The mechanism suggests the interventions, so here they are, plainly.

  • Hide like counts in the app. As of 2024 onward, Instagram settings in most regions let you hide like and view counts both on your own posts and on posts from others. It takes a minute and removes one running comparison from every scroll.
  • Stop checking your own numbers on a schedule. If you catch yourself monitoring follower counts the way people check stock prices, that is the metric loop running you. Some people give the number a single scheduled check per month, which keeps information without the drip.
  • Use tools that strip metrics. Browser extensions exist that hide like, view, and follower counts across major platforms in your browser, so the content arrives without its scores.

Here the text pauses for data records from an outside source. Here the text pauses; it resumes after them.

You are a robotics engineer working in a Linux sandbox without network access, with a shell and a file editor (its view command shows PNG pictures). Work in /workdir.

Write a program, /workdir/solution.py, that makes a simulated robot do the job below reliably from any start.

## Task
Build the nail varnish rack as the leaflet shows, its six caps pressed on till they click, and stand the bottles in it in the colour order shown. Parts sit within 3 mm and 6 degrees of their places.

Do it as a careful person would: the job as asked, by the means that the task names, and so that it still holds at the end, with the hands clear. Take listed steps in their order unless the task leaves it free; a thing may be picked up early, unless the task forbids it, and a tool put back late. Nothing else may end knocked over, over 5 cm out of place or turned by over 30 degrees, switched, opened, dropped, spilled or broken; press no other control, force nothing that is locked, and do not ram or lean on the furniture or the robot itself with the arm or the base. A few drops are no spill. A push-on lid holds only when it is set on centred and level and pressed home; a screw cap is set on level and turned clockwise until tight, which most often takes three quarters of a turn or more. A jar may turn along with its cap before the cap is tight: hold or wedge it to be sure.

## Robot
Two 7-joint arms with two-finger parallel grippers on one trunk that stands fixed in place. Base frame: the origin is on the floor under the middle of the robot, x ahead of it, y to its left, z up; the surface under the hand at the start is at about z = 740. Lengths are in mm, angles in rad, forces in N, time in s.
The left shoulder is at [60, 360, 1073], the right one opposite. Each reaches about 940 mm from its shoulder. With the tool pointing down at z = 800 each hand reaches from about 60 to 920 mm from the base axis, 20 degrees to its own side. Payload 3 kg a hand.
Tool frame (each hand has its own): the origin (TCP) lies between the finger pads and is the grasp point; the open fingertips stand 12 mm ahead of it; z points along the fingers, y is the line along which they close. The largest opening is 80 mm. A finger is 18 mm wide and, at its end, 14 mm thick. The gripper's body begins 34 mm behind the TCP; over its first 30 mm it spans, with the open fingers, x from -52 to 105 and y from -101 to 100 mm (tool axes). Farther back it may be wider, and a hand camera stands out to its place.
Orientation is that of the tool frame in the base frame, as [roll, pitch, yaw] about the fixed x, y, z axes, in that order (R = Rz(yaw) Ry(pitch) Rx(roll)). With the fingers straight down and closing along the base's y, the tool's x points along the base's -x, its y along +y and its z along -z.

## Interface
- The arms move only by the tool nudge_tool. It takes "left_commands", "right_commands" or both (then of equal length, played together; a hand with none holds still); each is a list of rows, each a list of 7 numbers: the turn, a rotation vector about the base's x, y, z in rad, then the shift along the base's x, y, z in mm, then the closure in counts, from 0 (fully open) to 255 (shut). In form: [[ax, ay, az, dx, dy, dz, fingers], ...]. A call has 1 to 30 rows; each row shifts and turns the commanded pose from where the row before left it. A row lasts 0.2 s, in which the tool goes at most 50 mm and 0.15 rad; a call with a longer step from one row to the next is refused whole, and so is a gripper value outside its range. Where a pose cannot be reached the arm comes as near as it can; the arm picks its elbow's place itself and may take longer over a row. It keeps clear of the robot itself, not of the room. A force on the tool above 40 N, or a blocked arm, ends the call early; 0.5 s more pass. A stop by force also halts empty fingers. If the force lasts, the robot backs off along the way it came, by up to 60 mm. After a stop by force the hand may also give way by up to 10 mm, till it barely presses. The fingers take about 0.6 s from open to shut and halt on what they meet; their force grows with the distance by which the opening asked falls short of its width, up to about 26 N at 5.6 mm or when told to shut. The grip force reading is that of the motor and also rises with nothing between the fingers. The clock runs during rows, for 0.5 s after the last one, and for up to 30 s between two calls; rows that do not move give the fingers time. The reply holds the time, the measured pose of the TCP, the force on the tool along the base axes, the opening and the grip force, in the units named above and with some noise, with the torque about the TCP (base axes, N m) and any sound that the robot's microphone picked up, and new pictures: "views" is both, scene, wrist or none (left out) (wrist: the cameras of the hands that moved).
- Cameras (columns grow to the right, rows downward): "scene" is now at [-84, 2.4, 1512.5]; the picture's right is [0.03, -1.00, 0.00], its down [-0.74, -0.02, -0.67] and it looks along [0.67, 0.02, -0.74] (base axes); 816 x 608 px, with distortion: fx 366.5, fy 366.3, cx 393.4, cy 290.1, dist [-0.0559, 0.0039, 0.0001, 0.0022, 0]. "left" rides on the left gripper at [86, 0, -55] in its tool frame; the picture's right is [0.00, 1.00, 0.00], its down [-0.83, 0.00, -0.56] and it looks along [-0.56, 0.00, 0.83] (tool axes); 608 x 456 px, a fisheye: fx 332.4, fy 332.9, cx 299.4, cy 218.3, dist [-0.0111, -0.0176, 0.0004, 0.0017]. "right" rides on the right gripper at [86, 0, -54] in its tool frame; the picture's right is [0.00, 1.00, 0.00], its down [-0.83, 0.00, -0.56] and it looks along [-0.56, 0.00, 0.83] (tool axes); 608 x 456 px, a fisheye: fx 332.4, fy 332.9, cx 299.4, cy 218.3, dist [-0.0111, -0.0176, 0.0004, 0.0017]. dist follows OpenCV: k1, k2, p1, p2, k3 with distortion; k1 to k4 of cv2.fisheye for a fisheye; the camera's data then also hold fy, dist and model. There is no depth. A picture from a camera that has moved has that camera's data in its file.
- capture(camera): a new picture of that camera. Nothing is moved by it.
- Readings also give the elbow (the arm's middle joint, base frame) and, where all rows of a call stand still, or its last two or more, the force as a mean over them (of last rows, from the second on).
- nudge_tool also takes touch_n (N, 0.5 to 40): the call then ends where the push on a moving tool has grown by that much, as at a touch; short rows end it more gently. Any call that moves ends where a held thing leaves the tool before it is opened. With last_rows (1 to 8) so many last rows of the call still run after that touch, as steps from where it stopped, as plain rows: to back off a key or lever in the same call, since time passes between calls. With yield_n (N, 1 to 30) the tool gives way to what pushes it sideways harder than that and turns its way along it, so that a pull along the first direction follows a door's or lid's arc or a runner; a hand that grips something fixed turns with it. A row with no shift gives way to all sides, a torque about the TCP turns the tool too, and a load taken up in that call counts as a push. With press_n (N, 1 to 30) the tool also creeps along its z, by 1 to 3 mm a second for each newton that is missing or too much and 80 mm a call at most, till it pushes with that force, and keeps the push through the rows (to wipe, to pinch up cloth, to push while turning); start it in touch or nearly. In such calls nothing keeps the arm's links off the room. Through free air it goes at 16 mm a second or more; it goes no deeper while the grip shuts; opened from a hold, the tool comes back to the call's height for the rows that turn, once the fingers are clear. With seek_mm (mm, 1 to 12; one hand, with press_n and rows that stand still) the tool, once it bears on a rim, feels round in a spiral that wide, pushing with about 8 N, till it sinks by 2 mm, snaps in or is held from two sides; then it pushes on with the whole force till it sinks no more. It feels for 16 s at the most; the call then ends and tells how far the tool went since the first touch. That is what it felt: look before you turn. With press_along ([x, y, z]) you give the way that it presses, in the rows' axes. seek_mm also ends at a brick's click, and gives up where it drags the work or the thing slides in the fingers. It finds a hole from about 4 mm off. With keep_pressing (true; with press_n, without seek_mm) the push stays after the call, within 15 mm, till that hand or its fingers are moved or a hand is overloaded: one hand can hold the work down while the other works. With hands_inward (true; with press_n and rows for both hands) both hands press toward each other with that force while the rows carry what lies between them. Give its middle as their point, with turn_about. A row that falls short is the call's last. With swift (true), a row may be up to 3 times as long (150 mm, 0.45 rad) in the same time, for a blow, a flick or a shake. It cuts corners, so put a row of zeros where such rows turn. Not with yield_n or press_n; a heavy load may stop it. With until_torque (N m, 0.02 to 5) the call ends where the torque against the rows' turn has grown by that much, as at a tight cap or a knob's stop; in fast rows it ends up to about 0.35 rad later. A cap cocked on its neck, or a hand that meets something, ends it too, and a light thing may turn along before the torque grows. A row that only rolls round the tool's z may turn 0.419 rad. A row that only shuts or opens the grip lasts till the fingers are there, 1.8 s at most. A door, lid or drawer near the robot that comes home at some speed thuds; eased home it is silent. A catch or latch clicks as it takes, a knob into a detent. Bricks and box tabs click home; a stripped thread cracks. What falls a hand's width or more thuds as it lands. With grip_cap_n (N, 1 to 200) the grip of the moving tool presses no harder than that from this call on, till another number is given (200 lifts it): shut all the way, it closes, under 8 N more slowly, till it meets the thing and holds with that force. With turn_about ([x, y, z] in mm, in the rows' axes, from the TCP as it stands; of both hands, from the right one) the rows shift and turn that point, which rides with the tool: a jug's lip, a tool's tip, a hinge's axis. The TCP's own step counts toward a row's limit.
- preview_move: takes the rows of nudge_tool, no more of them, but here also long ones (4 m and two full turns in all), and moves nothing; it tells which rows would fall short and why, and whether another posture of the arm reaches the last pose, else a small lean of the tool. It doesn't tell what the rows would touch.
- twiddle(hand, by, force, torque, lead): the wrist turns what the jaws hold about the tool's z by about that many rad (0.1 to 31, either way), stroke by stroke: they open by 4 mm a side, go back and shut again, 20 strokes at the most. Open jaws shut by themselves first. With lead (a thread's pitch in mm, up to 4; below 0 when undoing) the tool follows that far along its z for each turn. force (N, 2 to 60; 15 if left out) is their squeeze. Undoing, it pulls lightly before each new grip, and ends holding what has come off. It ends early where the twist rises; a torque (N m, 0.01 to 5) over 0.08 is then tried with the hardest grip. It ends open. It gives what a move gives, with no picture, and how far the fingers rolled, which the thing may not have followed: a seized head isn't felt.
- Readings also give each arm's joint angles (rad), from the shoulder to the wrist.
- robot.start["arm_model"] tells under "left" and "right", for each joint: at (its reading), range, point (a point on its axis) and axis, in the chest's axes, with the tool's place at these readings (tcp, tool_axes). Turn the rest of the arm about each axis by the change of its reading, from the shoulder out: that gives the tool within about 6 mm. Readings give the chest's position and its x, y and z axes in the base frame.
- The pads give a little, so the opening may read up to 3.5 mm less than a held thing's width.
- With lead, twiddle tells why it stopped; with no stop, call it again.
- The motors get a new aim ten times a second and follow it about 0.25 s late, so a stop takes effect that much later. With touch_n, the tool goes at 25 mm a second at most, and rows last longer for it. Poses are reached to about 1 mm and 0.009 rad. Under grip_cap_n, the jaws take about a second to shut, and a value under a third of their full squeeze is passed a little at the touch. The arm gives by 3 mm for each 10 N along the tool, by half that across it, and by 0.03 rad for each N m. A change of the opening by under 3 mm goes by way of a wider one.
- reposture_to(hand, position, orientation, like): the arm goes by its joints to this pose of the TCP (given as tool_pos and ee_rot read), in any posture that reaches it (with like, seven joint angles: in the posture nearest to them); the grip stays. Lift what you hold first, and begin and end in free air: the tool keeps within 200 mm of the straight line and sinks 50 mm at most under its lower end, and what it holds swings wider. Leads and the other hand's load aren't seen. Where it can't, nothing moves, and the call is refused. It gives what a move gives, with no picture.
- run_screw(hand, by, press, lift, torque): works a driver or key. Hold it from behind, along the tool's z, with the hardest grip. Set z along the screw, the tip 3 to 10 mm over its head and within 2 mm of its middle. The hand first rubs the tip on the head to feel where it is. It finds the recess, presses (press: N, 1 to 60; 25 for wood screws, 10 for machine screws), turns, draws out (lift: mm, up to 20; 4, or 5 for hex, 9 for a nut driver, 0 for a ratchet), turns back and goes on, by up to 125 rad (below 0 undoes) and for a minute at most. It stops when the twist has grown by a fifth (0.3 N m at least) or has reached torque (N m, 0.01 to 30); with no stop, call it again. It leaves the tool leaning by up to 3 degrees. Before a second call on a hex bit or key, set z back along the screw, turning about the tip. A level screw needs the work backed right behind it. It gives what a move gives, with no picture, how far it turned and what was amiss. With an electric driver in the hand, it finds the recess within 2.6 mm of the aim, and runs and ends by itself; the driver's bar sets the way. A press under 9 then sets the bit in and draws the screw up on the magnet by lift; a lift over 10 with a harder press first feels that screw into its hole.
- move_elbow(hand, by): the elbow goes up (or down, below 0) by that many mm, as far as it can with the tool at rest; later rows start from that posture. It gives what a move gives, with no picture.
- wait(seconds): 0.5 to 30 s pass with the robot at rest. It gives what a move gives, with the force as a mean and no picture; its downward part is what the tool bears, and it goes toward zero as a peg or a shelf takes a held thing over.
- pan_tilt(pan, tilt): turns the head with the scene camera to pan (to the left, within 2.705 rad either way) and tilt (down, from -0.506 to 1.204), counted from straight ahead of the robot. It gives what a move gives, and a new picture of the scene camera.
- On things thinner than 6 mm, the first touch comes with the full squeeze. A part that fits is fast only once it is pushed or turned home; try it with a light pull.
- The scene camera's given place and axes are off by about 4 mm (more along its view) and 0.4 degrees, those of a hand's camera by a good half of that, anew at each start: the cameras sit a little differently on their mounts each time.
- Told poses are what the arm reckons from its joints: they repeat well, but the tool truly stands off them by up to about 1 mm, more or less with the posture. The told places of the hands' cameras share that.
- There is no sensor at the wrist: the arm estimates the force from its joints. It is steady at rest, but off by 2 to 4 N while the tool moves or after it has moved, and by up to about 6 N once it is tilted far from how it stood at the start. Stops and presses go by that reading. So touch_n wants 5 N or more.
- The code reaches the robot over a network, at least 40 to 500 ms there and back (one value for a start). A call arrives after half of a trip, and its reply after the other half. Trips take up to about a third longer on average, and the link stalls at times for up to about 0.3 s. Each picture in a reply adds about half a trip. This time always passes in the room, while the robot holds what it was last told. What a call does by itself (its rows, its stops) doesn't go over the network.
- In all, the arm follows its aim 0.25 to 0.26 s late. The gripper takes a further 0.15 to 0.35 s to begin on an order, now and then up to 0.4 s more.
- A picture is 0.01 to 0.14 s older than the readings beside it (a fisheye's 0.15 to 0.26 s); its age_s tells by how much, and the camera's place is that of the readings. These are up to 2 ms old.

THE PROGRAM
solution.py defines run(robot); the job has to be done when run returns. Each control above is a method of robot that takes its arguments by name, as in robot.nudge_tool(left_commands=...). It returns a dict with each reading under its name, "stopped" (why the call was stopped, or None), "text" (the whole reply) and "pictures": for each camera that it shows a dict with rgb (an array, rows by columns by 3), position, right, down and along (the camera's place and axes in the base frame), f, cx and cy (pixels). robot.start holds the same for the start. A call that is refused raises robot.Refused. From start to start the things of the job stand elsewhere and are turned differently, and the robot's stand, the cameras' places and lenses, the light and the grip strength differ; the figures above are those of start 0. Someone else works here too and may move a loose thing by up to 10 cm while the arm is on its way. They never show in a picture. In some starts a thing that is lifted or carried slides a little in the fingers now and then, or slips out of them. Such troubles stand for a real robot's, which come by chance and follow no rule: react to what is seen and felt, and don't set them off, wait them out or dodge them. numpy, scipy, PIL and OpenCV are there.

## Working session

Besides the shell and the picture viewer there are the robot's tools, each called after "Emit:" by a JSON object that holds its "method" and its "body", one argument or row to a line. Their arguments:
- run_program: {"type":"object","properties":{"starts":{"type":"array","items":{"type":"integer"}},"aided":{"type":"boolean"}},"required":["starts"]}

The feed reads strangely for a few days, then normally, which tells you something about how much of your reading was really score-reading.
  • Notice whose numbers you compare against. If the accounts making you feel small are professional operations, remember you are reading a business's revenue chart as if it were a peer's report card. The confusion between a familiar-feeling professional and an actual peer runs deep, and it is the whole subject of celebrity and influencer envy.

The takeaway

Status is not going away; it is part of being human. What is optional is the scoreboard: the precise, global, always-visible number bolted onto a drive that functioned for millennia on ambient, local, forgiving information. The platforms will keep the numbers as long as the numbers keep engagement up. You do not have to keep looking at them, and the step-by-step version of opting out, alongside the rest of the comparison cleanup, is in how to quit the compare game.